# Formulate Cramer's rule for solving systems of linear equations, stating conditions under which the rule is applicable.

Formulate Cramer's rule for solving systems of linear equations, stating conditions under which the rule is applicable. Prove Cramer's rule for systems of two equations with two unknowns.

So I just wanted to double check my logic for this question, would something along these lines be correct:

Rule - Only applicable for square matrices that have a non zero determinant.
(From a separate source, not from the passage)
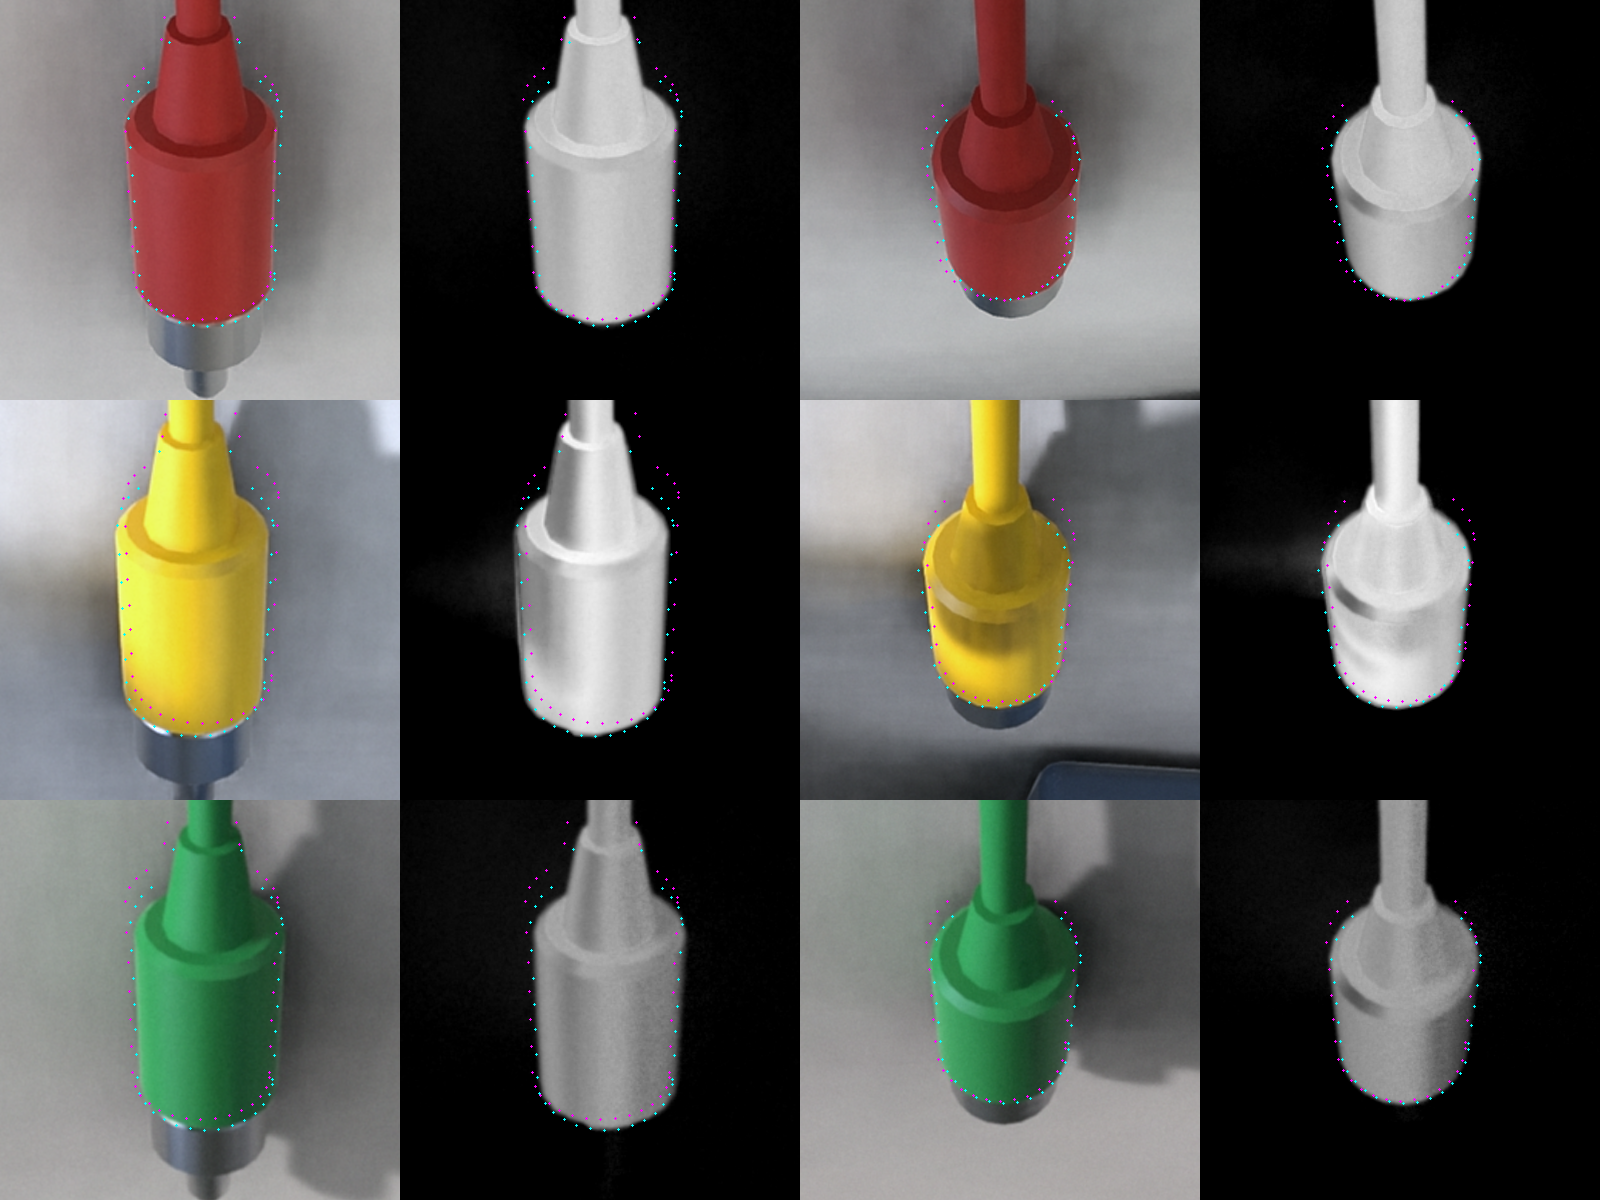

$$a_1x + b_1y = c_1$$ $$a_2x + b_2y = c_2$$

$$x = \frac{D_1}D,y = \frac {D_2}D$$

Where \begin{align*} D& = \begin{vmatrix}a_1&b_1\\a_2&b_2\\ \end{vmatrix} & D_1 &= \begin{vmatrix}c_1&b_1\\c_2&b_2\\ \end{vmatrix} & D_2 &= \begin{vmatrix}a_1&c_1\\a_2&c_2\\ \end{vmatrix} \end{align*}

• can you formulate your for a general system $Ax=b$ with $A$ a $n\times n$ matrix? – user190080 Jul 15 '15 at 13:21

This is the correct formulation for the $2\times 2$ case but you still need to prove that these formulas work. So, to finish you must show that \begin{array}{crcrcrcrcr} a_1\dfrac{D_1}{D} &+& b_1\dfrac{D_2}{D} &=& c_1 \\ a_2\dfrac{D_1}{D} &+& b_2\dfrac{D_2}{D} &=& c_2 \end{array} The first of these two equations is proved by \begin{align*} a_1\dfrac{D_1}{D} + b_1\dfrac{D_2}{D} &= a_1\frac{\begin{vmatrix}c_1&b_1\\ c_2&b_2\end{vmatrix}}{\begin{vmatrix}a_1&b_1\\ a_2&b_2\end{vmatrix}}+b_1\frac{\begin{vmatrix}a_1&c_1\\ a_2&c_2\end{vmatrix}}{\begin{vmatrix}a_1&b_1\\ a_2&b_2\end{vmatrix}} \\ &= a_1\frac{c_1b_2-b_1c_2}{a_1b_2-b_1a_2}+b_1\frac{a_1c_2-c_1a_2}{a_1b_2-b_1a_2} \\ &= \frac{a_1c_1b_2-a_1b_1c_2+b_1a_1c_2-b_1c_1a_2}{a_1b_2-b_1a_2} \\ &= \frac{a_1c_1b_2-b_1c_1a_2}{a_1b_2-b_1a_2} \\ &= c_1\frac{a_1b_2-b_1a_2}{a_1b_2-b_1a_2} \\ &= c_1 \end{align*} Can you prove the second equation?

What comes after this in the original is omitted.